Some years ago, I visited a piece of property a relative was leasing to start a business. It was a 1970’s commercial building, with a wrap-around parking lot. The lot was weedy and unkempt, with scrubby landscape plants and Mexican poppies growing alongside and in the cracks in the sidewalks.
Then I saw a small tree with familiar leaves. A mulberry! On closer inspection, I saw it was fruiting. But the fruit weren’t turning purple. Instead, they were white!
Whereas “normal” mulberries ripen from green to red to purple-black, these went from green to a semi-translucent white with a tinge of green, and sometimes a blush of pink or purple.
The flavor is different from the standard black mulberry fruits as well. More like honey, or just plain white sugar.
When dried, they are really delicious, with a honeyed currant flavor.
I asked to take some cuttings, and successfully rooted a few which I planted in my North Florida Food Forest Project. When we moved overseas, I left those trees behind – but when we moved back to the states, I hunted down some while mulberries again, this time from Burnt Ridge Nursery.

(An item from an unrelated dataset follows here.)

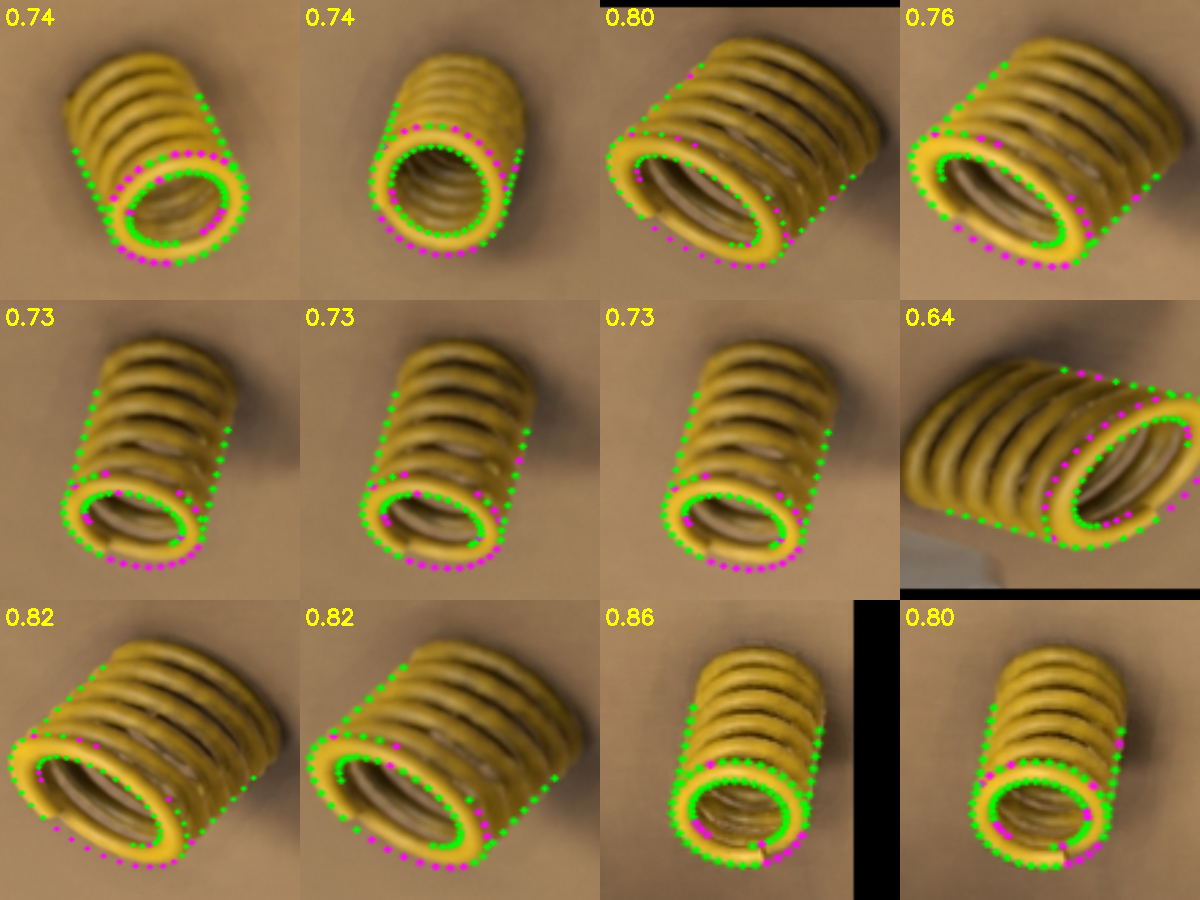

I planted both of them in my Grocery Row Gardens. One variety (Ivory White) makes slightly larger fruit with a slight purple blush, the other one (I forget the cultivar) makes green-white fruit. Both taste less complex than black mulberries, and I don’t think they are as good in cobblers or in jam, so into the dehydrator they go.
They don’t look great when dehydrated, but the flavor is greatly enhanced – they are delicious!
You can see the harvest video here and get a closer look at the trees:
I would not be without mulberries in my gardens – and the whites have been outstanding producers this year.